Из бабушкиных рассказов: «Ночью лежим, а он меня не трогает, к стене отвернулся. Я ему: „Чего ты?“ Он: „Праздник большой церковный, нельзя“». При подобной религиозности Иван Шаргунов был офицером НКВД.

Грохнула война, его отбросило под Ленинград. После боя раздал солдатам на пятьдесят грамм больше положенного. Швырнуло на передовую, в штрафной батальон. «Дорогая Анюта! Судьба моя переменилась не на долгие сроки… Победа будет за нами!» — писал он в последнем письме. За три дня до освобождения из разряда смертников. И пошел в атаку… Пуля попала в сердце, пробив и скомкав схороненную там фотографию светленького мальчика (моего отца). Деревенский дитятя, простреленный пулей, возился на пыльном полу, играл в войну. И вдруг зарыдал, бросился к матери на кухню. «Что, что такое?» — «Папку убили, папку убили!» — кричал… Был больно бит, но, заходясь в отчаянном плаче, повторял: «А я же не виноват! Папку убили!»

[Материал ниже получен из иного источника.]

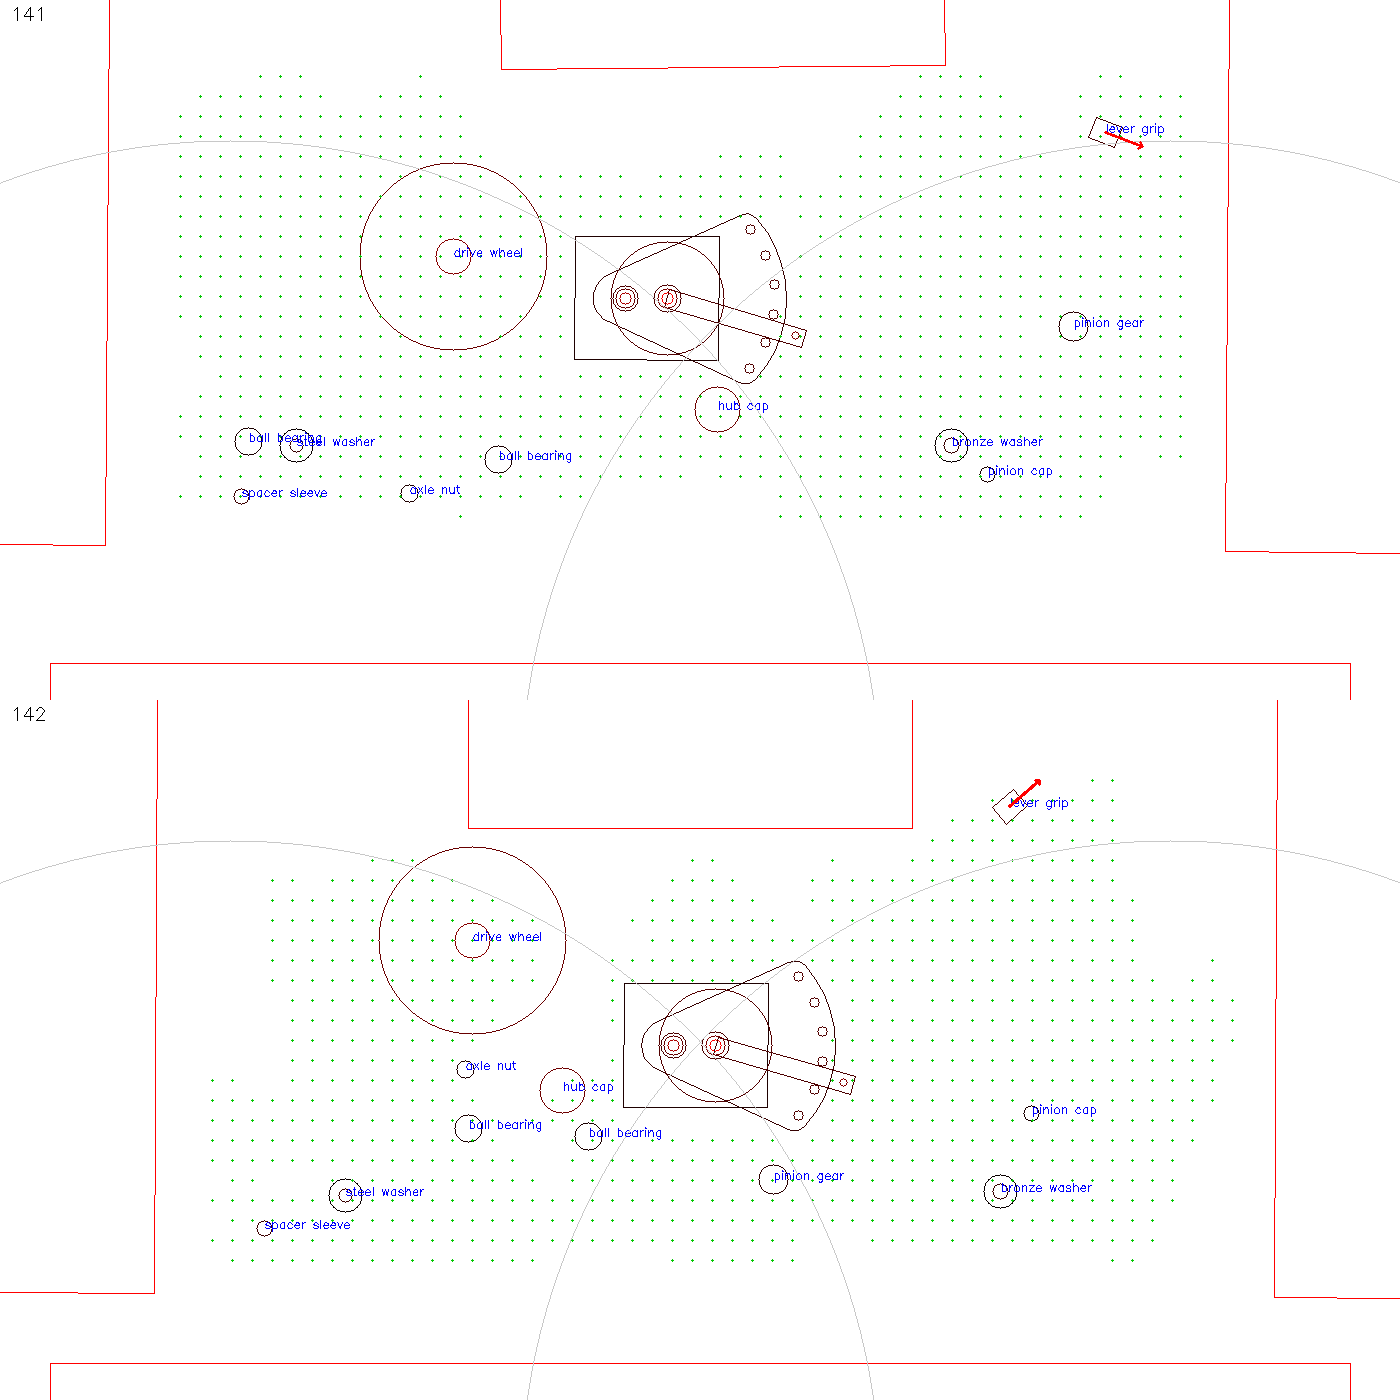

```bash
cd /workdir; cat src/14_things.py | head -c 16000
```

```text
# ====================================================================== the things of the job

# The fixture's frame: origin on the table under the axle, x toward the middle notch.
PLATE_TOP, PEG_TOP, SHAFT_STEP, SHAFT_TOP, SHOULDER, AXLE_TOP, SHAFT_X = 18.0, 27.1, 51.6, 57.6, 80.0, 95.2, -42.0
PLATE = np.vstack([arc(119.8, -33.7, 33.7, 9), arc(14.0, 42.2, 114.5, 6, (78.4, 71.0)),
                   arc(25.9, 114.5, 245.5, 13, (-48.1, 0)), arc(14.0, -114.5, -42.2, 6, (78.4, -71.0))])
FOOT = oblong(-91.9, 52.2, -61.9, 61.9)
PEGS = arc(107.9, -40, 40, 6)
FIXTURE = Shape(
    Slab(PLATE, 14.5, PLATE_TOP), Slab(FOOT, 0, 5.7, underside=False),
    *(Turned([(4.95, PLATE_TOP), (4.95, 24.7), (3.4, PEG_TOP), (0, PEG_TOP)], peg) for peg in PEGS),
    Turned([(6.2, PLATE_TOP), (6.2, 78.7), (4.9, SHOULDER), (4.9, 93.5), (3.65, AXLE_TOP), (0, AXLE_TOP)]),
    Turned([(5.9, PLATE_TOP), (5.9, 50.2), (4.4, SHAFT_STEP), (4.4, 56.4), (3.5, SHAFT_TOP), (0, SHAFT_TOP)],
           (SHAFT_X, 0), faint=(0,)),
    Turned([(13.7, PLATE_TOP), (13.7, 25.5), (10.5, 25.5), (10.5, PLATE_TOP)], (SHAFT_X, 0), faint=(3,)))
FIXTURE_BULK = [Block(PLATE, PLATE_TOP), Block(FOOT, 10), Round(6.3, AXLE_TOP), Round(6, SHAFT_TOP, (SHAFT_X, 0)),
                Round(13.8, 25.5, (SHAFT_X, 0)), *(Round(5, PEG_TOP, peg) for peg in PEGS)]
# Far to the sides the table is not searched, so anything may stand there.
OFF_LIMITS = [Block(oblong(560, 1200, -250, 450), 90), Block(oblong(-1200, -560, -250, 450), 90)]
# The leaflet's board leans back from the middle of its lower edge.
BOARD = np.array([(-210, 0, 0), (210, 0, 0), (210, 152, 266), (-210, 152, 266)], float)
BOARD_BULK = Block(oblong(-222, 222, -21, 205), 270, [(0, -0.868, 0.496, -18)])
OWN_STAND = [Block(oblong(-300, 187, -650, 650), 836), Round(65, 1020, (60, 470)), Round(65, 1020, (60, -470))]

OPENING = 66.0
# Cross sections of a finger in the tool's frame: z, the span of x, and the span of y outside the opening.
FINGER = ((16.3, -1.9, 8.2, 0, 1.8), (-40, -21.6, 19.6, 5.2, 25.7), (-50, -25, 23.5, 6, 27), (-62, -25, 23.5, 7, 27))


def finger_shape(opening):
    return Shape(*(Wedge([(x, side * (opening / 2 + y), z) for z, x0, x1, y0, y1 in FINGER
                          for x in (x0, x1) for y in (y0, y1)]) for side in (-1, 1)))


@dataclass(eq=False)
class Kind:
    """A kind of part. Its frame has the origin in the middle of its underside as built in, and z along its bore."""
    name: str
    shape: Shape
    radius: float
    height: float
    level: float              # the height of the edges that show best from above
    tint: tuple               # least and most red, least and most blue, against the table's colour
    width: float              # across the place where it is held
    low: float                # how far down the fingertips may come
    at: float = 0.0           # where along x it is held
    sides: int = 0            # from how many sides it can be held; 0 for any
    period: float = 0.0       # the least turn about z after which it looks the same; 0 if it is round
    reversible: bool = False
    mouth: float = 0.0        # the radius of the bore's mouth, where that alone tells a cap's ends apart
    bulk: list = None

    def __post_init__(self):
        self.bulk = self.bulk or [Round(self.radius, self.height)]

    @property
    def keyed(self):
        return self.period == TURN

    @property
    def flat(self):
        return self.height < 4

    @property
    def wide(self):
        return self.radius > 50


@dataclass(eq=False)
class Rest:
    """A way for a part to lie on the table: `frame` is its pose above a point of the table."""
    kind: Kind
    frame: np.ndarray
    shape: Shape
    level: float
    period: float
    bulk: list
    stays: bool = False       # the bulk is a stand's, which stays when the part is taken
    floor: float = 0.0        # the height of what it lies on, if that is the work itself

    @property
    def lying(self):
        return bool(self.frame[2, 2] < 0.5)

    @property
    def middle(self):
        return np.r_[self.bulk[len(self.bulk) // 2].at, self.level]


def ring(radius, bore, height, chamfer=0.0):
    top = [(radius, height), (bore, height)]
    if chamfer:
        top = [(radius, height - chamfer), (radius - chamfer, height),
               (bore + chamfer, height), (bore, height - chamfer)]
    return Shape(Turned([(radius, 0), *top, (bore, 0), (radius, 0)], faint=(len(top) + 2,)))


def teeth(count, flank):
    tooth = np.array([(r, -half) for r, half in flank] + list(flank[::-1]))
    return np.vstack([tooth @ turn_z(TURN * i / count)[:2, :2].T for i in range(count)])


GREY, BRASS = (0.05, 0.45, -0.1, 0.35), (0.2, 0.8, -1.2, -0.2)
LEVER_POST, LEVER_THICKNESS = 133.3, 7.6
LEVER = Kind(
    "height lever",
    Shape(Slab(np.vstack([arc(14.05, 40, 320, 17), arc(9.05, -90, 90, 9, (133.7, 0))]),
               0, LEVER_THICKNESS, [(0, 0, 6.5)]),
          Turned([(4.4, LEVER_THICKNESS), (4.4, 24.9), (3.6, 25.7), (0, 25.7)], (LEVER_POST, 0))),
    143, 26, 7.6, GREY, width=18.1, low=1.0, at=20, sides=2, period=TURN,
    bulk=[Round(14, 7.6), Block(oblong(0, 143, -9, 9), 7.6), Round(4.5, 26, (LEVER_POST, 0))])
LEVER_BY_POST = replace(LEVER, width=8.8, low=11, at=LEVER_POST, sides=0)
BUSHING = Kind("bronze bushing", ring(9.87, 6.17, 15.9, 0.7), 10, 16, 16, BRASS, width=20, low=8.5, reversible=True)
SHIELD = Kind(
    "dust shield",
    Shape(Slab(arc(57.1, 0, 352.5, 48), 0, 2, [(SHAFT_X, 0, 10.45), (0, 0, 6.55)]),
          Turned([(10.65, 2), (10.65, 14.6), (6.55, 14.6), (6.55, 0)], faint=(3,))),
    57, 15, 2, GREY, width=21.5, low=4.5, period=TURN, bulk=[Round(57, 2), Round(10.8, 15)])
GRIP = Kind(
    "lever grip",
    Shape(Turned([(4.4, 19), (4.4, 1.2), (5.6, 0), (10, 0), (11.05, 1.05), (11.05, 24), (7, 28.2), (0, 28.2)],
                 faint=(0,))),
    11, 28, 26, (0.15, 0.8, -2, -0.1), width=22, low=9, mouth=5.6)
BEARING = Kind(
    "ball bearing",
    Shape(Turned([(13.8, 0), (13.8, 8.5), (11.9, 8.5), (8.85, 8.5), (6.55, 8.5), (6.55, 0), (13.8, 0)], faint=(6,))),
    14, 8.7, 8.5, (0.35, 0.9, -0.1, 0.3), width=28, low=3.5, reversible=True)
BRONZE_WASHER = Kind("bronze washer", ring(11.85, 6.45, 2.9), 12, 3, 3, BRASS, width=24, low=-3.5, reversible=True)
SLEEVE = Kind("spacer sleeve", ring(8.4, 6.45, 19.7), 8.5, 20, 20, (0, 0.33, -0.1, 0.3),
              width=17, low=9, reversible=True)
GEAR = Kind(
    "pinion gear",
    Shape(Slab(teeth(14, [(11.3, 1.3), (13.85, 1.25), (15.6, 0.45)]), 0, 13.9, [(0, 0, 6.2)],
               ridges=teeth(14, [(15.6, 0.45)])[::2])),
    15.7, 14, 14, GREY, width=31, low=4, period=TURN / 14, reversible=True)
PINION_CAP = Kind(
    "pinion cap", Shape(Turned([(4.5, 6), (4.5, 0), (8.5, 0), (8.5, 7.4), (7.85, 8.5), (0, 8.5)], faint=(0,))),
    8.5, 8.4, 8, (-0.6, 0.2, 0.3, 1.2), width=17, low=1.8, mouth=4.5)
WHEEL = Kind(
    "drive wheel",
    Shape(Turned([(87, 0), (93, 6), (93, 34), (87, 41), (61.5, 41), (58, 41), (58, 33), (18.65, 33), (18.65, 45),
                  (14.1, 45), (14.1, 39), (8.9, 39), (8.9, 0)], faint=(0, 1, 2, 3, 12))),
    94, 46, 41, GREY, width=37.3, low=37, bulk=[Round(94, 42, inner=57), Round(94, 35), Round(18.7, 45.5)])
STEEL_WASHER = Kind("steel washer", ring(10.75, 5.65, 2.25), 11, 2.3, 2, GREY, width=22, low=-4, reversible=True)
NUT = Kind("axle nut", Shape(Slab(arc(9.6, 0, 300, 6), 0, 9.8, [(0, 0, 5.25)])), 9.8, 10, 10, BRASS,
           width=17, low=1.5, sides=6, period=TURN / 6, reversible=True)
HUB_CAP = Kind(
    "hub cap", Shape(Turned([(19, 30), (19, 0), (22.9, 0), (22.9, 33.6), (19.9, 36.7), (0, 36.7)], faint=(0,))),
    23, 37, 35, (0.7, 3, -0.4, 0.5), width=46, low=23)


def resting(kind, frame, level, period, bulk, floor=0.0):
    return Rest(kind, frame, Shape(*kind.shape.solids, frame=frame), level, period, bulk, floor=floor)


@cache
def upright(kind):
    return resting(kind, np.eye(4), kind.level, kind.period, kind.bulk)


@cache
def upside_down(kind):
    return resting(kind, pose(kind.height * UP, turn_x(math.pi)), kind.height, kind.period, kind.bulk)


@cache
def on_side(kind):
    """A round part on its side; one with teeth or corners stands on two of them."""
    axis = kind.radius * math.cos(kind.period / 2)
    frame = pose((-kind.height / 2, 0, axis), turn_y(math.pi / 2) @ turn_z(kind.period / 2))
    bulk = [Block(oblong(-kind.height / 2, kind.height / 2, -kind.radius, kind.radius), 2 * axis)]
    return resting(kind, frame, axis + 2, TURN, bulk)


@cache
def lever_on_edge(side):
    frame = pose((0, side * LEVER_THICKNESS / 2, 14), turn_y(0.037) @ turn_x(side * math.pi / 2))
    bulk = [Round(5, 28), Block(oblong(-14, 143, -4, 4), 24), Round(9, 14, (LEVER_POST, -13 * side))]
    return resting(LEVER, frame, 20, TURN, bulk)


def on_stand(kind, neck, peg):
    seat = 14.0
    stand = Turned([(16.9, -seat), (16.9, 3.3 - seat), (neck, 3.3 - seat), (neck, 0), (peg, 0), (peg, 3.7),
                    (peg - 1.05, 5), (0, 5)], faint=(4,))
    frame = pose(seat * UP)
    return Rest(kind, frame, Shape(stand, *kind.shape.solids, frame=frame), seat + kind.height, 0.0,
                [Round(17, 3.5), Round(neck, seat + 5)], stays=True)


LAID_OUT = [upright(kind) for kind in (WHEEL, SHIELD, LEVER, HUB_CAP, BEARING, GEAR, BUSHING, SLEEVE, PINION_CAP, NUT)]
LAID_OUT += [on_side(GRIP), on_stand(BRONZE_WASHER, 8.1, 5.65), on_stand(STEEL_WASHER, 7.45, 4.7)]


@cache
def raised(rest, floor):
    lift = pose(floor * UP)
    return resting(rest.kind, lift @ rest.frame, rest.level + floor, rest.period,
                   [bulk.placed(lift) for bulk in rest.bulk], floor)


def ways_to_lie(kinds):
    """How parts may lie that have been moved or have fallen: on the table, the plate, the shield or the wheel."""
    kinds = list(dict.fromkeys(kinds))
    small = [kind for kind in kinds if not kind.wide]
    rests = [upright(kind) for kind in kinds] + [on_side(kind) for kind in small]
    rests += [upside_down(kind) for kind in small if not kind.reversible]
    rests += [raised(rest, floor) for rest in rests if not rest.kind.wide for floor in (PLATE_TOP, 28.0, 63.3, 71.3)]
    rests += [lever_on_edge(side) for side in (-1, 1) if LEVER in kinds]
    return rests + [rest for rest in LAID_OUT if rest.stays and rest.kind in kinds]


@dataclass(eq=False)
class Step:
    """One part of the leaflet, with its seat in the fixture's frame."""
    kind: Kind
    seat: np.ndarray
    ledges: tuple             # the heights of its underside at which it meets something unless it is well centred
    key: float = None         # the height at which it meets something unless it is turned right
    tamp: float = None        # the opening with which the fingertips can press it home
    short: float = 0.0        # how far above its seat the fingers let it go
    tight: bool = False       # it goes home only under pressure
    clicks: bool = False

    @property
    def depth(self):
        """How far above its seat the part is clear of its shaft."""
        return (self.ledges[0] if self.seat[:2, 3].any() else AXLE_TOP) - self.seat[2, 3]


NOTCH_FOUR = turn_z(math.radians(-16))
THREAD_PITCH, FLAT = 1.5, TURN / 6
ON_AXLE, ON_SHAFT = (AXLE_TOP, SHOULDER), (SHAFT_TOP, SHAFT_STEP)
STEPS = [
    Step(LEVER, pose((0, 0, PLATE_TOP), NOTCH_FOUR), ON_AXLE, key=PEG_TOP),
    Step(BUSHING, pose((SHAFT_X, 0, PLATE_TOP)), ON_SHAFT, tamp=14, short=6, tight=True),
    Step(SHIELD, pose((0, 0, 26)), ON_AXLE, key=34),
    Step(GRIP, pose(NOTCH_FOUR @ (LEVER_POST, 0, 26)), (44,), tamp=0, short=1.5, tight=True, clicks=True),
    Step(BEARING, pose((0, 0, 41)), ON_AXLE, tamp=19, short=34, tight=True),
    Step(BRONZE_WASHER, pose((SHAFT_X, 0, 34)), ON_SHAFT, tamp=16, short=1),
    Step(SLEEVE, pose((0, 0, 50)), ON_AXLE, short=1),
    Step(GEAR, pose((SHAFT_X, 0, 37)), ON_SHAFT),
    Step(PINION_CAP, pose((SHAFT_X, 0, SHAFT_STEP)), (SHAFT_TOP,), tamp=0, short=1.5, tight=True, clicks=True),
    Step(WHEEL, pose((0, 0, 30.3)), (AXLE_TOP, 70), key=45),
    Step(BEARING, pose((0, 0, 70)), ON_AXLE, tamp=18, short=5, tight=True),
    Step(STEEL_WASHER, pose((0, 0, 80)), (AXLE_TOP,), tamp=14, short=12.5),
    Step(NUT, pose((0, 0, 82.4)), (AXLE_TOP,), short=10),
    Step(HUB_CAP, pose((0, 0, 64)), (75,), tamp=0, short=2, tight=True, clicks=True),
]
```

Сквозь военные годы Анна везла дитя из Кировской области в Свердловскую. Устраивалась работать в городках, уборщицей, в серых гостиницах за конторкой. При одном из таких переездов сына пришлось на сутки оставить у бабы-яги. В избе, в тайге. Пускай баба-яга последит за малышом. Волосатая и мордастая, наклонялась: «Я тебя съем!» Мальчик светленько сотрясался. Горячо клокотали котлы. Бабы-яги тогда еще встречались, невымершие и недобитые.

А вот рассказ о колдуне.

Он поселился на краю деревни. Высланный. Польская фамилия, что-то вроде Войцеховский. Охотник. Смущал народ. Умел лечить, заговаривать пулю. Деду моему текло двадцать два, грамотный (подписался на «Правду»), ходил в форме с кожаными ремнями, пересекающими грудь крестообразно.

Выполняя приказ, Иван зашел за колдуном. С пистолетиком, спрятанным в кобуру. Молодцевато скрипнул сапогами и резко приказал: «Собирайся!» И глянул на смутьяна стеклянно-голубыми очами.

— Охотника повязать явился… Так-то, Шбергунов, — зловеще прошамкал щетинистый Войцеховский.

— Шаргунов, — механически поправил Иван, а нутро его уже неприятно трепетало, как у дичи.

— Ну, здравия желаю, товарищ Шергунов. — Ситуация становилась абсурдной, а колдун уже тянулся, уже здоровую розовую кисть опутывал своей гадкой водорослью.

И произошло нечто неприятное. Иван шарахнулся в сторону, потому как широкий сверкающий поток воды несся прямо на него.

— Ты что, Шергунов, с ума сошел? А? Давай колись, Шергунов! — вкрадчиво заговорила тварь.

— Вода. Вода. Водица, — бормотал мой бедный дед сухими губами не комиссара, но мальчика-слуги. Завороженно озирал лачугу, полную вязкого солнца.